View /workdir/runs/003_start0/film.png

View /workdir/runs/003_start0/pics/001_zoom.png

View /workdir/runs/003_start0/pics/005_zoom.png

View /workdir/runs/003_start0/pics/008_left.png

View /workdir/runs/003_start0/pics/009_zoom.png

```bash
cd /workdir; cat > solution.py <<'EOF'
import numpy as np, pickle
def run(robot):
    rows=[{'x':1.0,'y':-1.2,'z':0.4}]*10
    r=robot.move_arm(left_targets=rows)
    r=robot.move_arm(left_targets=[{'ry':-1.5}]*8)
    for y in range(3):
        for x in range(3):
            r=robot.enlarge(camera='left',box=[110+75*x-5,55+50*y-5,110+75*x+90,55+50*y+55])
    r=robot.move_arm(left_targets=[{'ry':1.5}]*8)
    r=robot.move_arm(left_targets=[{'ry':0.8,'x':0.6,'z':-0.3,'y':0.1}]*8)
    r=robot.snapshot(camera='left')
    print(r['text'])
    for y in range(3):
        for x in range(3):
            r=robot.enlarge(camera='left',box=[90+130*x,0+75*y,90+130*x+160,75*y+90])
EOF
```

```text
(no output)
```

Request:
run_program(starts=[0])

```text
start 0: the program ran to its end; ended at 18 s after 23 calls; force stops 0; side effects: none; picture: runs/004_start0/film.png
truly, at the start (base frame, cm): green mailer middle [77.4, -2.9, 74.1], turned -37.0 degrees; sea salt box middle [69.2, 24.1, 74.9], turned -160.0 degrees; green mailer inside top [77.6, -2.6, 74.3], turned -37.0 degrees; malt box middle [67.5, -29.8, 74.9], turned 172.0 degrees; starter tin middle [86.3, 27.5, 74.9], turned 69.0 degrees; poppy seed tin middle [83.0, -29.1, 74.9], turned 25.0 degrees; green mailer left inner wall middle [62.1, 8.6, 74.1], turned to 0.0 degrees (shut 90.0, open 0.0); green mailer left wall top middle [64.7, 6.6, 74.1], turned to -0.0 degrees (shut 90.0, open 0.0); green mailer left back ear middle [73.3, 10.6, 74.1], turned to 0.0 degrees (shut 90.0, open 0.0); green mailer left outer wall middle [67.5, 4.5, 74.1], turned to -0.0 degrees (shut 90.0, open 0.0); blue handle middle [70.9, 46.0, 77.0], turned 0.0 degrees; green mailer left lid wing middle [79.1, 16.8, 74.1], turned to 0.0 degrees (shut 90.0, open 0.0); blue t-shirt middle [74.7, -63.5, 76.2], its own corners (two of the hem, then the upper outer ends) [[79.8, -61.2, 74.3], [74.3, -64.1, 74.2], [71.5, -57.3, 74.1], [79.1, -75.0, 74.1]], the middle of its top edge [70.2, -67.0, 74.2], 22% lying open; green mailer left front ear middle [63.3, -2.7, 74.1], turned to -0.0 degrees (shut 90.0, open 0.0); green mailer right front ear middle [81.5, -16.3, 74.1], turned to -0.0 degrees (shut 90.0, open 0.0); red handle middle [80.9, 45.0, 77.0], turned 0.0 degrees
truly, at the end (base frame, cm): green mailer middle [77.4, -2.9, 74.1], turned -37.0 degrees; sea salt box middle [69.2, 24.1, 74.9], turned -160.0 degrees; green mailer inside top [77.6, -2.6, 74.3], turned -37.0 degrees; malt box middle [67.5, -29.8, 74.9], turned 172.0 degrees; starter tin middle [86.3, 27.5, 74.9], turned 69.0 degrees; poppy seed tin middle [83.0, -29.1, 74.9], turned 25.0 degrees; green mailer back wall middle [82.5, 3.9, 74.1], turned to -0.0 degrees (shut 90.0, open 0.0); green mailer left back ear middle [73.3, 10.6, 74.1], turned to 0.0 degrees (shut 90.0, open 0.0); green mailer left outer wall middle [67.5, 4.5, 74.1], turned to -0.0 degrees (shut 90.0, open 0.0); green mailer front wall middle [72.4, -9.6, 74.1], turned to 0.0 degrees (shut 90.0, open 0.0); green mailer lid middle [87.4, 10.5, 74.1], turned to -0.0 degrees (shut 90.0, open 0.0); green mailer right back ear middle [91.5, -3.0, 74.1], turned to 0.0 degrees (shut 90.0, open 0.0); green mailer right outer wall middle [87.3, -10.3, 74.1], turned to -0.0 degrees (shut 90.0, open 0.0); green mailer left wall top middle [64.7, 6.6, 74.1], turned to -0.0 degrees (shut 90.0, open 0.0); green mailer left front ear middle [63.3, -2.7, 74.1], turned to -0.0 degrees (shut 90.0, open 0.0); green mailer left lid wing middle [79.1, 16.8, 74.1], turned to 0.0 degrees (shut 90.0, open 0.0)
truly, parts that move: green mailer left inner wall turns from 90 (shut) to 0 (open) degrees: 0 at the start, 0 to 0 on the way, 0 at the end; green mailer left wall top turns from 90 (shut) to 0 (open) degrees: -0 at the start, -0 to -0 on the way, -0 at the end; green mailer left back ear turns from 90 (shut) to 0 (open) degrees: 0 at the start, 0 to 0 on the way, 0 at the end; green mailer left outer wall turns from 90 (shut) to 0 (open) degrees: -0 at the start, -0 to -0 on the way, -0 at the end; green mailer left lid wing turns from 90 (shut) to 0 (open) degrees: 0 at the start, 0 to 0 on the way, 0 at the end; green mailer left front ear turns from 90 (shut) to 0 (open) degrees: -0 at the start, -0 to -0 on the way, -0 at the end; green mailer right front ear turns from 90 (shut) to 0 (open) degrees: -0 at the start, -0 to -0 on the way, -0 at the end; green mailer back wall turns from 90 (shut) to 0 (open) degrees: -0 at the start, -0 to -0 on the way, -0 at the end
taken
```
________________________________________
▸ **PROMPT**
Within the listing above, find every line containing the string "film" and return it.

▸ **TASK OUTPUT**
View /workdir/runs/003_start0/film.png
start 0: the program ran to its end; ended at 18 s after 23 calls; force stops 0; side effects: none; picture: runs/004_start0/film.png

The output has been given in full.